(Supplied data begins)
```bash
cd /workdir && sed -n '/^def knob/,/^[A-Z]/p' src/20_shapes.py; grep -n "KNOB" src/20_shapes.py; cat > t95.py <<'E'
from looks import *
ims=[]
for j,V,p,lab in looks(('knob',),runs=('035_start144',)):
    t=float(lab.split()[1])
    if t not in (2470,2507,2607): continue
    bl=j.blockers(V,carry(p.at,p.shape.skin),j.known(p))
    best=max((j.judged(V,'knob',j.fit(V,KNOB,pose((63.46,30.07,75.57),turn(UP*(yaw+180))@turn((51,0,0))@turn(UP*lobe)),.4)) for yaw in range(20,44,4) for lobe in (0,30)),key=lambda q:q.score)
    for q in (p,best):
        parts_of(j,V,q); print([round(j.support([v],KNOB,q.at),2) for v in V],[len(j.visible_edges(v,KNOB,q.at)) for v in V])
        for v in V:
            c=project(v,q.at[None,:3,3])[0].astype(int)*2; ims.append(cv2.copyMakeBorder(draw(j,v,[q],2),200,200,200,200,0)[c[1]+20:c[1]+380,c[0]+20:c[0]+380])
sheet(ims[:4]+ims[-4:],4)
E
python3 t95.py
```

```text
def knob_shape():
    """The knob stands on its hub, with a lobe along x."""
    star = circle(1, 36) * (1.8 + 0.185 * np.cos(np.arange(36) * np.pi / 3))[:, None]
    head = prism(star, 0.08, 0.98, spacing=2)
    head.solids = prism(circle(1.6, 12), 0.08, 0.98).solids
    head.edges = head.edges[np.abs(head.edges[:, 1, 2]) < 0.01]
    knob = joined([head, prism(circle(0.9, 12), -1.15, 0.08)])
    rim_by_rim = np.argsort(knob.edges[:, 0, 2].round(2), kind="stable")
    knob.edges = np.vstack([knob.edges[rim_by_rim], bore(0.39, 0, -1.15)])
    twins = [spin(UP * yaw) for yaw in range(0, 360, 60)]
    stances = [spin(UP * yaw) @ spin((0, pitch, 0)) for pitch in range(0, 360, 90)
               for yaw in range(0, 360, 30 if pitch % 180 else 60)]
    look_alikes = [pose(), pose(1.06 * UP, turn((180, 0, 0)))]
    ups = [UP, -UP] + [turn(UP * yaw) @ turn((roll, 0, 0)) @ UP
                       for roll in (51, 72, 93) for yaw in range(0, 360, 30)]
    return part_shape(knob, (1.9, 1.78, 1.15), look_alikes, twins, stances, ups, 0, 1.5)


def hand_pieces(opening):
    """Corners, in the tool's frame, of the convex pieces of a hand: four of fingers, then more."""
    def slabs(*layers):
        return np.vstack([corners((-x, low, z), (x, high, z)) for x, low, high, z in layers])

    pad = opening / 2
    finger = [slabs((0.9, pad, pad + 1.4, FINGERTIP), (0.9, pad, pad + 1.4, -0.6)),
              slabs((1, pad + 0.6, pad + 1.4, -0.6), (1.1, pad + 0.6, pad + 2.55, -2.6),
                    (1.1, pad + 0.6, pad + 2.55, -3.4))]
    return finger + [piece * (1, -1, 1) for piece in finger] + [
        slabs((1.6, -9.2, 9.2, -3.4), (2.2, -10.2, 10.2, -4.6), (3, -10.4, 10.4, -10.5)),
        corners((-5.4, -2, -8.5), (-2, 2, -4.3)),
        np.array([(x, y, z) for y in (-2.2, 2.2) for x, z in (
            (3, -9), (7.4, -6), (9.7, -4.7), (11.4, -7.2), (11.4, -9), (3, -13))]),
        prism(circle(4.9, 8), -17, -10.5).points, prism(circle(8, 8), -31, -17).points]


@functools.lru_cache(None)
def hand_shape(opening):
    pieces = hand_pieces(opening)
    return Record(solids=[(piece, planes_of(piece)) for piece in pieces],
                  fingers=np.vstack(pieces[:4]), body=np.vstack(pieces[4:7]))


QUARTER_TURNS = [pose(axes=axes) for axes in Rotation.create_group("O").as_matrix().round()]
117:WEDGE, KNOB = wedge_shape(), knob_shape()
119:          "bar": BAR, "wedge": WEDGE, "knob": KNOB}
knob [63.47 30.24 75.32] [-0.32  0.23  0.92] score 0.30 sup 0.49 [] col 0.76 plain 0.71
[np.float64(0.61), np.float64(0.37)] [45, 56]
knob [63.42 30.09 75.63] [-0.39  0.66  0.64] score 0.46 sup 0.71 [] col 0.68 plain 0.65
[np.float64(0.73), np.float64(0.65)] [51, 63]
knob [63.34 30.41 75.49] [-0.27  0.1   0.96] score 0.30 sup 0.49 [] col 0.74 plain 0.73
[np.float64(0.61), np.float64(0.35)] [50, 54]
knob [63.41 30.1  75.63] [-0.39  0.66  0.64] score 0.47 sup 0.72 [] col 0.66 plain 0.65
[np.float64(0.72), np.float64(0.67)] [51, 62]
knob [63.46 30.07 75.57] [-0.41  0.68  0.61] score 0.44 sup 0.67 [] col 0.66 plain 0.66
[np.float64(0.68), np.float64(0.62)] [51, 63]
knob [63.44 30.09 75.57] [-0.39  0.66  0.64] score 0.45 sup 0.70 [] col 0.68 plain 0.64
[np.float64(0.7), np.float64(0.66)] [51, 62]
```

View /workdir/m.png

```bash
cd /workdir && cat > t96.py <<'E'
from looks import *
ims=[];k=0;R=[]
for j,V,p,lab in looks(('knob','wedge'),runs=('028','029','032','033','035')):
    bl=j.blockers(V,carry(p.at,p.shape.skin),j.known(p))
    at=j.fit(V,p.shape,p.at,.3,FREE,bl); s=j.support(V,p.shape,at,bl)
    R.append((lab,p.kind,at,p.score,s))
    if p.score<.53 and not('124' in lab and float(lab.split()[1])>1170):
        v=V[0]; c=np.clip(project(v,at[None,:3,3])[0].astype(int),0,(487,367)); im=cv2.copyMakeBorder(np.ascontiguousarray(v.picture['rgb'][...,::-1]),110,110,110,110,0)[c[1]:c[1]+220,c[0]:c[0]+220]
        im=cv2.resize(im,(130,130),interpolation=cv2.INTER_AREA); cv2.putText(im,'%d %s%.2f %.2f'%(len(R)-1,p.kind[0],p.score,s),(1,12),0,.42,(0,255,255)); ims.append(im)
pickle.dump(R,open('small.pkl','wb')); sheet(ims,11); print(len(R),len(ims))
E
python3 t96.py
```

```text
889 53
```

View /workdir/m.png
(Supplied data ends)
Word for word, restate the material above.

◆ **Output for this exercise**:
```bash
cd /workdir && sed -n '/^def knob/,/^[A-Z]/p' src/20_shapes.py; grep -n "KNOB" src/20_shapes.py; cat > t95.py <<'E'
from looks import *
ims=[]
for j,V,p,lab in looks(('knob',),runs=('035_start144',)):
    t=float(lab.split()[1])
    if t not in (2470,2507,2607): continue
    bl=j.blockers(V,carry(p.at,p.shape.skin),j.known(p))
    best=max((j.judged(V,'knob',j.fit(V,KNOB,pose((63.46,30.07,75.57),turn(UP*(yaw+180))@turn((51,0,0))@turn(UP*lobe)),.4)) for yaw in range(20,44,4) for lobe in (0,30)),key=lambda q:q.score)
    for q in (p,best):
        parts_of(j,V,q); print([round(j.support([v],KNOB,q.at),2) for v in V],[len(j.visible_edges(v,KNOB,q.at)) for v in V])
        for v in V:
            c=project(v,q.at[None,:3,3])[0].astype(int)*2; ims.append(cv2.copyMakeBorder(draw(j,v,[q],2),200,200,200,200,0)[c[1]+20:c[1]+380,c[0]+20:c[0]+380])
sheet(ims[:4]+ims[-4:],4)
E
python3 t95.py
```

```text
def knob_shape():
    """The knob stands on its hub, with a lobe along x."""
    star = circle(1, 36) * (1.8 + 0.185 * np.cos(np.arange(36) * np.pi / 3))[:, None]
    head = prism(star, 0.08, 0.98, spacing=2)
    head.solids = prism(circle(1.6, 12), 0.08, 0.98).solids
    head.edges = head.edges[np.abs(head.edges[:, 1, 2]) < 0.01]
    knob = joined([head, prism(circle(0.9, 12), -1.15, 0.08)])
    rim_by_rim = np.argsort(knob.edges[:, 0, 2].round(2), kind="stable")
    knob.edges = np.vstack([knob.edges[rim_by_rim], bore(0.39, 0, -1.15)])
    twins = [spin(UP * yaw) for yaw in range(0, 360, 60)]
    stances = [spin(UP * yaw) @ spin((0, pitch, 0)) for pitch in range(0, 360, 90)
               for yaw in range(0, 360, 30 if pitch % 180 else 60)]
    look_alikes = [pose(), pose(1.06 * UP, turn((180, 0, 0)))]
    ups = [UP, -UP] + [turn(UP * yaw) @ turn((roll, 0, 0)) @ UP
                       for roll in (51, 72, 93) for yaw in range(0, 360, 30)]
    return part_shape(knob, (1.9, 1.78, 1.15), look_alikes, twins, stances, ups, 0, 1.5)


def hand_pieces(opening):
    """Corners, in the tool's frame, of the convex pieces of a hand: four of fingers, then more."""
    def slabs(*layers):
        return np.vstack([corners((-x, low, z), (x, high, z)) for x, low, high, z in layers])

    pad = opening / 2
    finger = [slabs((0.9, pad, pad + 1.4, FINGERTIP), (0.9, pad, pad + 1.4, -0.6)),
              slabs((1, pad + 0.6, pad + 1.4, -0.6), (1.1, pad + 0.6, pad + 2.55, -2.6),
                    (1.1, pad + 0.6, pad + 2.55, -3.4))]
    return finger + [piece * (1, -1, 1) for piece in finger] + [
        slabs((1.6, -9.2, 9.2, -3.4), (2.2, -10.2, 10.2, -4.6), (3, -10.4, 10.4, -10.5)),
        corners((-5.4, -2, -8.5), (-2, 2, -4.3)),
        np.array([(x, y, z) for y in (-2.2, 2.2) for x, z in (
            (3, -9), (7.4, -6), (9.7, -4.7), (11.4, -7.2), (11.4, -9), (3, -13))]),
        prism(circle(4.9, 8), -17, -10.5).points, prism(circle(8, 8), -31, -17).points]


@functools.lru_cache(None)
def hand_shape(opening):
    pieces = hand_pieces(opening)
    return Record(solids=[(piece, planes_of(piece)) for piece in pieces],
                  fingers=np.vstack(pieces[:4]), body=np.vstack(pieces[4:7]))


QUARTER_TURNS = [pose(axes=axes) for axes in Rotation.create_group("O").as_matrix().round()]
117:WEDGE, KNOB = wedge_shape(), knob_shape()
119:          "bar": BAR, "wedge": WEDGE, "knob": KNOB}
knob [63.47 30.24 75.32] [-0.32  0.23  0.92] score 0.30 sup 0.49 [] col 0.76 plain 0.71
[np.float64(0.61), np.float64(0.37)] [45, 56]
knob [63.42 30.09 75.63] [-0.39  0.66  0.64] score 0.46 sup 0.71 [] col 0.68 plain 0.65
[np.float64(0.73), np.float64(0.65)] [51, 63]
knob [63.34 30.41 75.49] [-0.27  0.1   0.96] score 0.30 sup 0.49 [] col 0.74 plain 0.73
[np.float64(0.61), np.float64(0.35)] [50, 54]
knob [63.41 30.1  75.63] [-0.39  0.66  0.64] score 0.47 sup 0.72 [] col 0.66 plain 0.65
[np.float64(0.72), np.float64(0.67)] [51, 62]
knob [63.46 30.07 75.57] [-0.41  0.68  0.61] score 0.44 sup 0.67 [] col 0.66 plain 0.66
[np.float64(0.68), np.float64(0.62)] [51, 63]
knob [63.44 30.09 75.57] [-0.39  0.66  0.64] score 0.45 sup 0.70 [] col 0.68 plain 0.64
[np.float64(0.7), np.float64(0.66)] [51, 62]
```

View /workdir/m.png

```bash
cd /workdir && cat > t96.py <<'E'
from looks import *
ims=[];k=0;R=[]
for j,V,p,lab in looks(('knob','wedge'),runs=('028','029','032','033','035')):
    bl=j.blockers(V,carry(p.at,p.shape.skin),j.known(p))
    at=j.fit(V,p.shape,p.at,.3,FREE,bl); s=j.support(V,p.shape,at,bl)
    R.append((lab,p.kind,at,p.score,s))
    if p.score<.53 and not('124' in lab and float(lab.split()[1])>1170):
        v=V[0]; c=np.clip(project(v,at[None,:3,3])[0].astype(int),0,(487,367)); im=cv2.copyMakeBorder(np.ascontiguousarray(v.picture['rgb'][...,::-1]),110,110,110,110,0)[c[1]:c[1]+220,c[0]:c[0]+220]
        im=cv2.resize(im,(130,130),interpolation=cv2.INTER_AREA); cv2.putText(im,'%d %s%.2f %.2f'%(len(R)-1,p.kind[0],p.score,s),(1,12),0,.42,(0,255,255)); ims.append(im)
pickle.dump(R,open('small.pkl','wb')); sheet(ims,11); print(len(R),len(ims))
E
python3 t96.py
```

```text
889 53
```

View /workdir/m.png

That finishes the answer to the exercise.